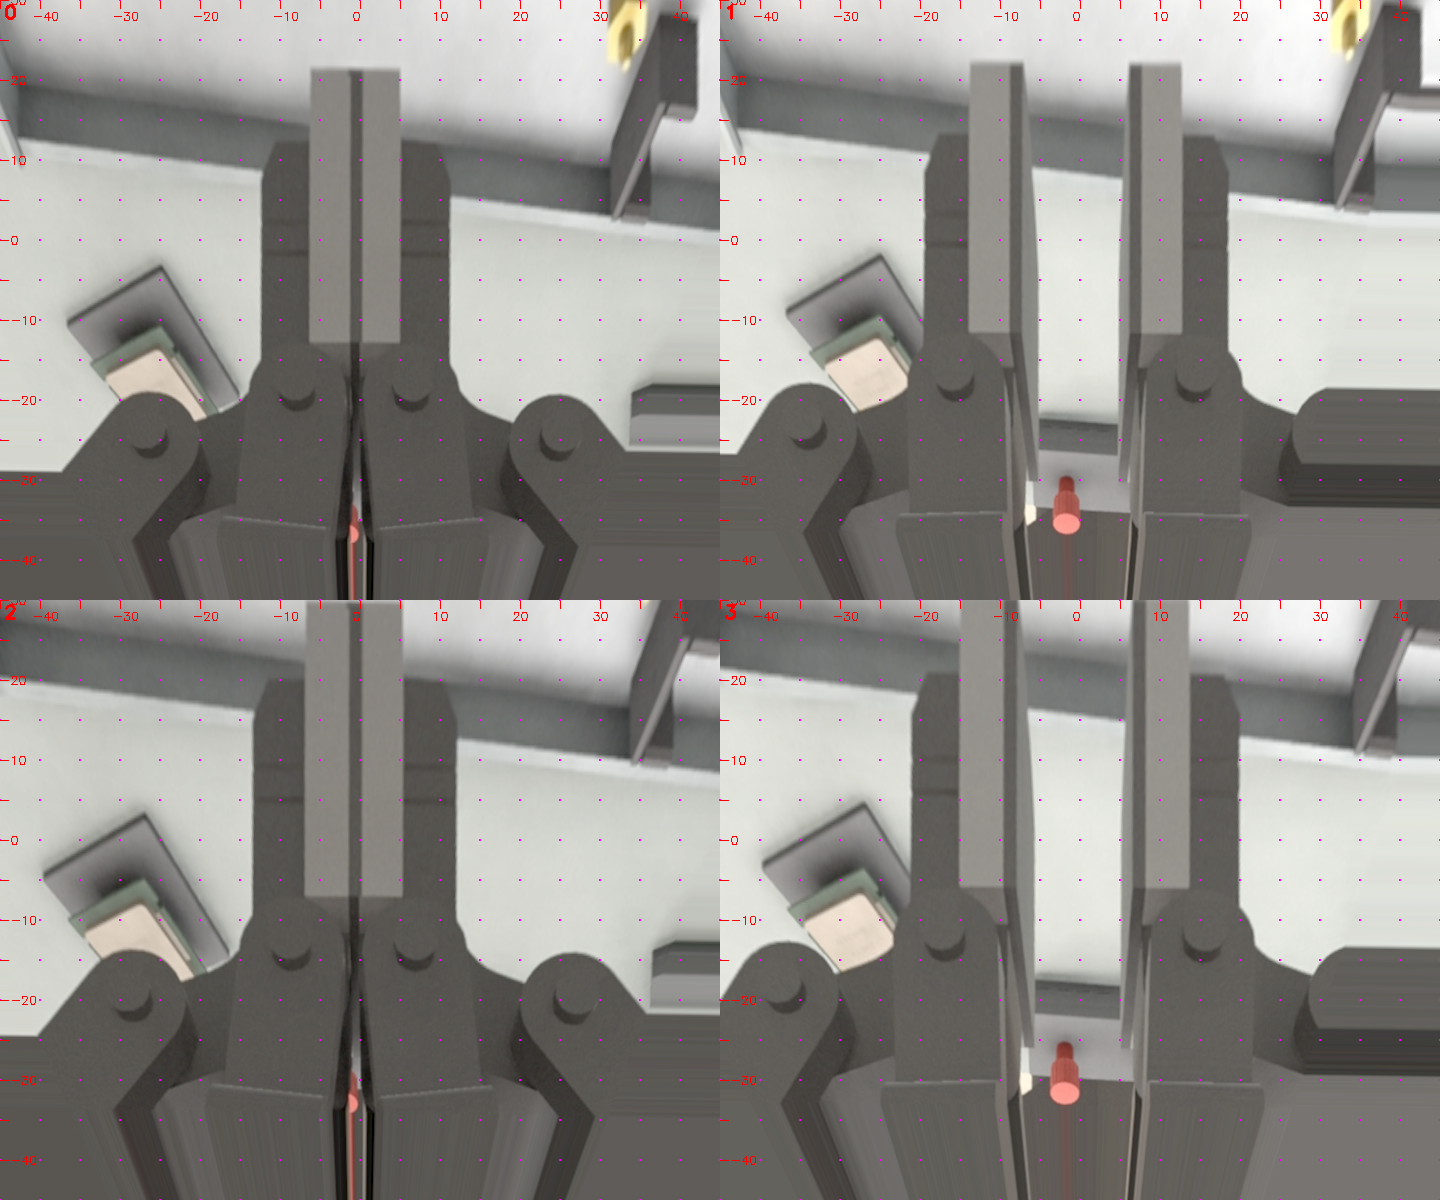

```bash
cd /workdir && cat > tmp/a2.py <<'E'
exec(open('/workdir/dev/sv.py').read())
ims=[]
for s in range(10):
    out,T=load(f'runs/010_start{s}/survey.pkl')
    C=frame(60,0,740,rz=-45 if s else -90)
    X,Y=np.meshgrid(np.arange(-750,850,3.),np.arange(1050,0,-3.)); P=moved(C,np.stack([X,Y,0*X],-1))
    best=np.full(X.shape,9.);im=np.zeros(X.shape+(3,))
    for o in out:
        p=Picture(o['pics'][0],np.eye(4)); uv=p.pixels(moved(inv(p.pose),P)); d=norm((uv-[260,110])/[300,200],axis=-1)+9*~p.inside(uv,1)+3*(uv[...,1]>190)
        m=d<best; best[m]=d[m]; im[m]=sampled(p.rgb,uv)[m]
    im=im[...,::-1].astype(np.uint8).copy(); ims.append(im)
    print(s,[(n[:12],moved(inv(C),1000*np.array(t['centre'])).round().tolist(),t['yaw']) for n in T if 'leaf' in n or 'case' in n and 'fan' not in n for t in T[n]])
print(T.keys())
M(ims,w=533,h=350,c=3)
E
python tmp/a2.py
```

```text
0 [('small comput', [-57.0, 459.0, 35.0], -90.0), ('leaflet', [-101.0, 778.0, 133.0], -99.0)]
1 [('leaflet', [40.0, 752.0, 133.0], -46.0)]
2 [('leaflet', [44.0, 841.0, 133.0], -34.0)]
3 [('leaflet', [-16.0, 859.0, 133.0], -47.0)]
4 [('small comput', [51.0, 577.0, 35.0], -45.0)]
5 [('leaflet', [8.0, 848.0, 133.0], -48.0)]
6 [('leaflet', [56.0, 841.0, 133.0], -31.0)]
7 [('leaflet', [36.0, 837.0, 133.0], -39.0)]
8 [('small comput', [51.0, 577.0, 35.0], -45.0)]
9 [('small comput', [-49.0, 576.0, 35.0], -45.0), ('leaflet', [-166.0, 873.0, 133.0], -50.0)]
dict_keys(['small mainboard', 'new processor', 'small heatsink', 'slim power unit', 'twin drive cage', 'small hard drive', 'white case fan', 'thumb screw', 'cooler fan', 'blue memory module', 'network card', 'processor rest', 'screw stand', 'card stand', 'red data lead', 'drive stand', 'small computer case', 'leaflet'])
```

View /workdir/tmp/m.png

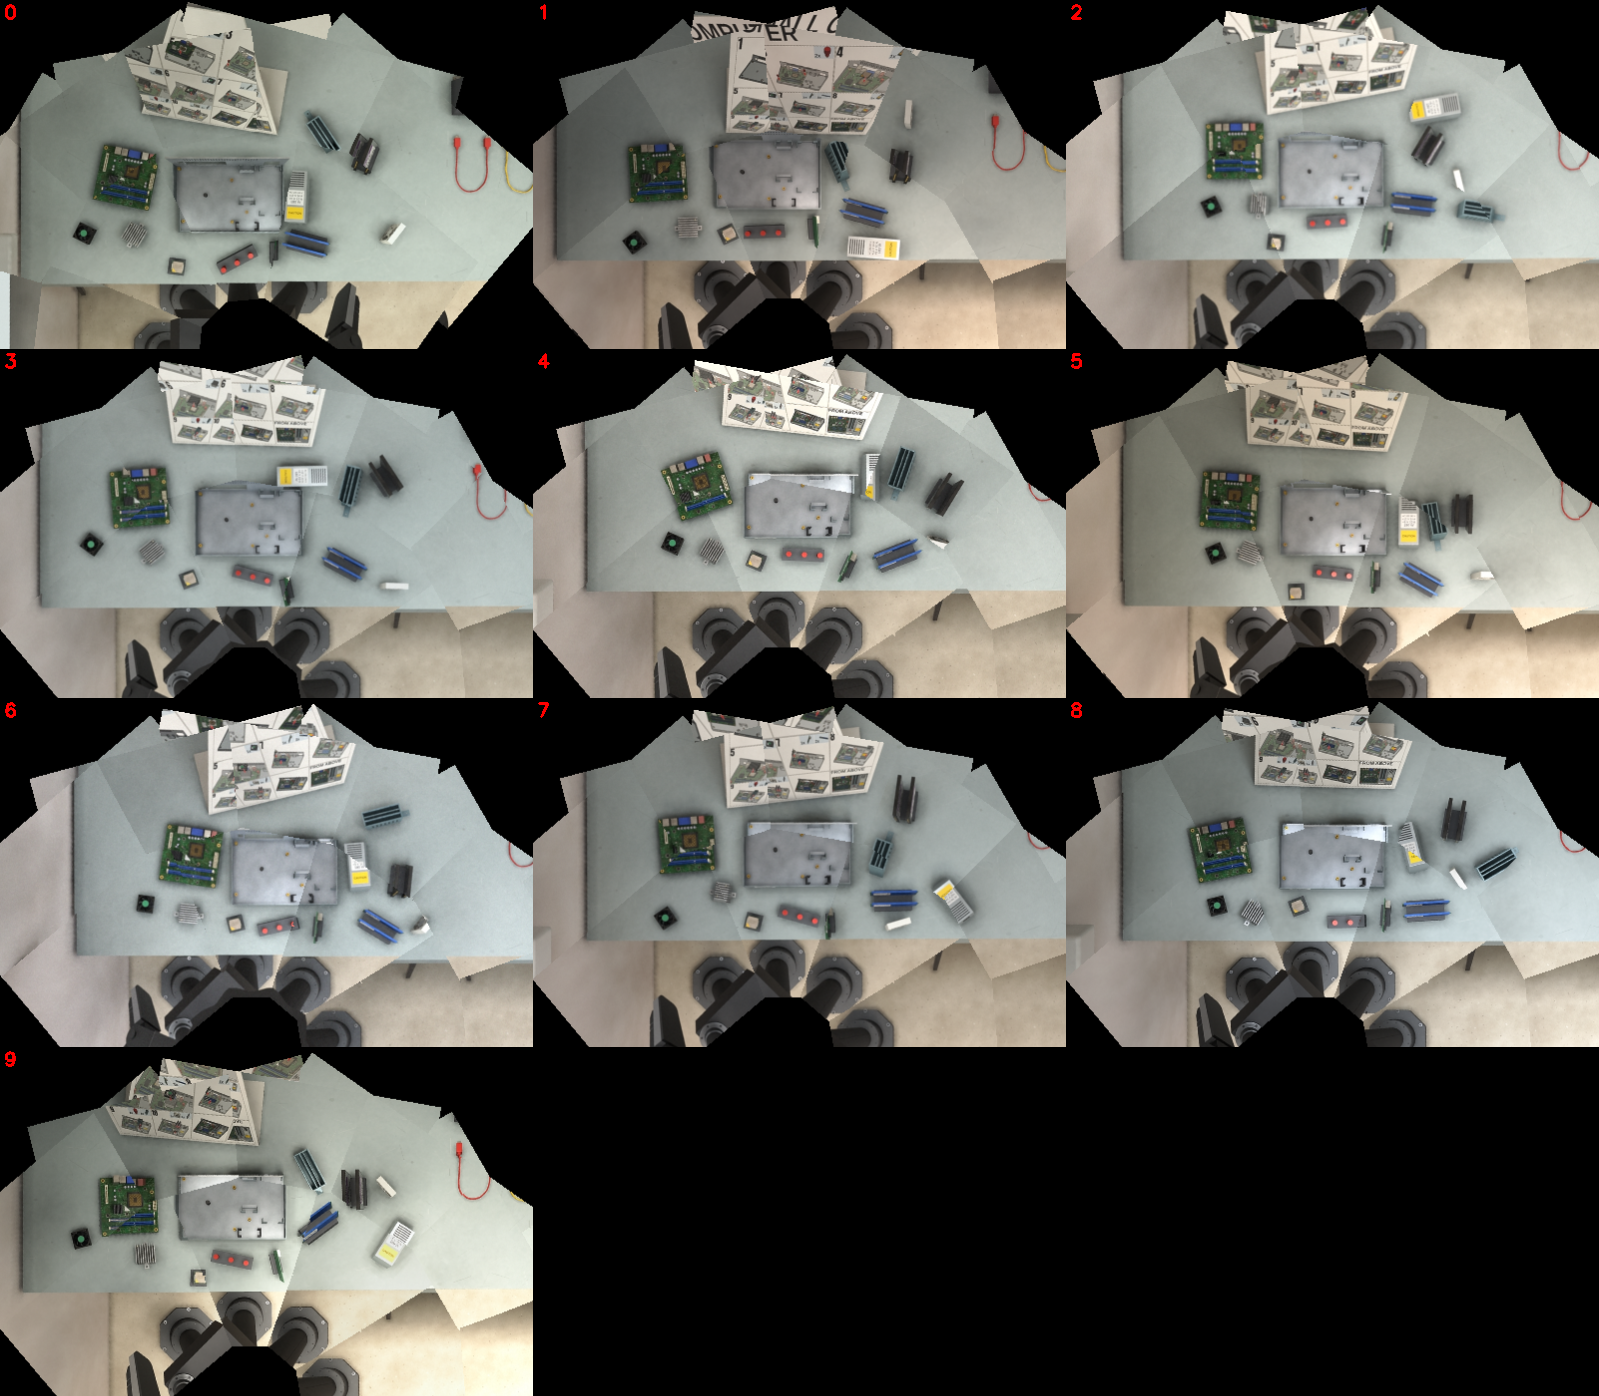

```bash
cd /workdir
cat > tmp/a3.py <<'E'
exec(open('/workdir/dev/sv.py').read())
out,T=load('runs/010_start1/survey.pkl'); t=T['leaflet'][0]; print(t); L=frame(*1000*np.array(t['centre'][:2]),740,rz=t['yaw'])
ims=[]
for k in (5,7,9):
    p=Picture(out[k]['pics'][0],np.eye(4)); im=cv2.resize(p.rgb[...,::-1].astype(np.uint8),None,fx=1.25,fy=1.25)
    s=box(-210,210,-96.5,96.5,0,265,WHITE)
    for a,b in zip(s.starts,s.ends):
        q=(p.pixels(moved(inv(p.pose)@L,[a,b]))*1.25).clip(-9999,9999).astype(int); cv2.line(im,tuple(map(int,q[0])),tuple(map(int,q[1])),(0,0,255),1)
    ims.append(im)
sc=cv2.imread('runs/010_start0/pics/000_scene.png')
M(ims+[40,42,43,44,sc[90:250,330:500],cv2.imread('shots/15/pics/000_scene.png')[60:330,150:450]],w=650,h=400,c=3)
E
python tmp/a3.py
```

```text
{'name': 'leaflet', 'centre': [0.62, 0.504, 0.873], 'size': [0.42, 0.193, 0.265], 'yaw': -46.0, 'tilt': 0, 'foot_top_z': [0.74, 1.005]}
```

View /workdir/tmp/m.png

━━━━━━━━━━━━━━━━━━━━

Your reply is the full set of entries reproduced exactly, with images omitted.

```bash
cd /workdir && cat > tmp/a2.py <<'E'
exec(open('/workdir/dev/sv.py').read())
ims=[]
for s in range(10):
    out,T=load(f'runs/010_start{s}/survey.pkl')
    C=frame(60,0,740,rz=-45 if s else -90)
    X,Y=np.meshgrid(np.arange(-750,850,3.),np.arange(1050,0,-3.)); P=moved(C,np.stack([X,Y,0*X],-1))
    best=np.full(X.shape,9.);im=np.zeros(X.shape+(3,))
    for o in out:
        p=Picture(o['pics'][0],np.eye(4)); uv=p.pixels(moved(inv(p.pose),P)); d=norm((uv-[260,110])/[300,200],axis=-1)+9*~p.inside(uv,1)+3*(uv[...,1]>190)
        m=d<best; best[m]=d[m]; im[m]=sampled(p.rgb,uv)[m]
    im=im[...,::-1].astype(np.uint8).copy(); ims.append(im)
    print(s,[(n[:12],moved(inv(C),1000*np.array(t['centre'])).round().tolist(),t['yaw']) for n in T if 'leaf' in n or 'case' in n and 'fan' not in n for t in T[n]])
print(T.keys())
M(ims,w=533,h=350,c=3)
E
python tmp/a2.py
```

```text
0 [('small comput', [-57.0, 459.0, 35.0], -90.0), ('leaflet', [-101.0, 778.0, 133.0], -99.0)]
1 [('leaflet', [40.0, 752.0, 133.0], -46.0)]
2 [('leaflet', [44.0, 841.0, 133.0], -34.0)]
3 [('leaflet', [-16.0, 859.0, 133.0], -47.0)]
4 [('small comput', [51.0, 577.0, 35.0], -45.0)]
5 [('leaflet', [8.0, 848.0, 133.0], -48.0)]
6 [('leaflet', [56.0, 841.0, 133.0], -31.0)]
7 [('leaflet', [36.0, 837.0, 133.0], -39.0)]
8 [('small comput', [51.0, 577.0, 35.0], -45.0)]
9 [('small comput', [-49.0, 576.0, 35.0], -45.0), ('leaflet', [-166.0, 873.0, 133.0], -50.0)]
dict_keys(['small mainboard', 'new processor', 'small heatsink', 'slim power unit', 'twin drive cage', 'small hard drive', 'white case fan', 'thumb screw', 'cooler fan', 'blue memory module', 'network card', 'processor rest', 'screw stand', 'card stand', 'red data lead', 'drive stand', 'small computer case', 'leaflet'])
```

View /workdir/tmp/m.png


```bash
cd /workdir
cat > tmp/a3.py <<'E'
exec(open('/workdir/dev/sv.py').read())
out,T=load('runs/010_start1/survey.pkl'); t=T['leaflet'][0]; print(t); L=frame(*1000*np.array(t['centre'][:2]),740,rz=t['yaw'])
ims=[]
for k in (5,7,9):
    p=Picture(out[k]['pics'][0],np.eye(4)); im=cv2.resize(p.rgb[...,::-1].astype(np.uint8),None,fx=1.25,fy=1.25)
    s=box(-210,210,-96.5,96.5,0,265,WHITE)
    for a,b in zip(s.starts,s.ends):
        q=(p.pixels(moved(inv(p.pose)@L,[a,b]))*1.25).clip(-9999,9999).astype(int); cv2.line(im,tuple(map(int,q[0])),tuple(map(int,q[1])),(0,0,255),1)
    ims.append(im)
sc=cv2.imread('runs/010_start0/pics/000_scene.png')
M(ims+[40,42,43,44,sc[90:250,330:500],cv2.imread('shots/15/pics/000_scene.png')[60:330,150:450]],w=650,h=400,c=3)
E
python tmp/a3.py
```

```text
{'name': 'leaflet', 'centre': [0.62, 0.504, 0.873], 'size': [0.42, 0.193, 0.265], 'yaw': -46.0, 'tilt': 0, 'foot_top_z': [0.74, 1.005]}
```

View /workdir/tmp/m.png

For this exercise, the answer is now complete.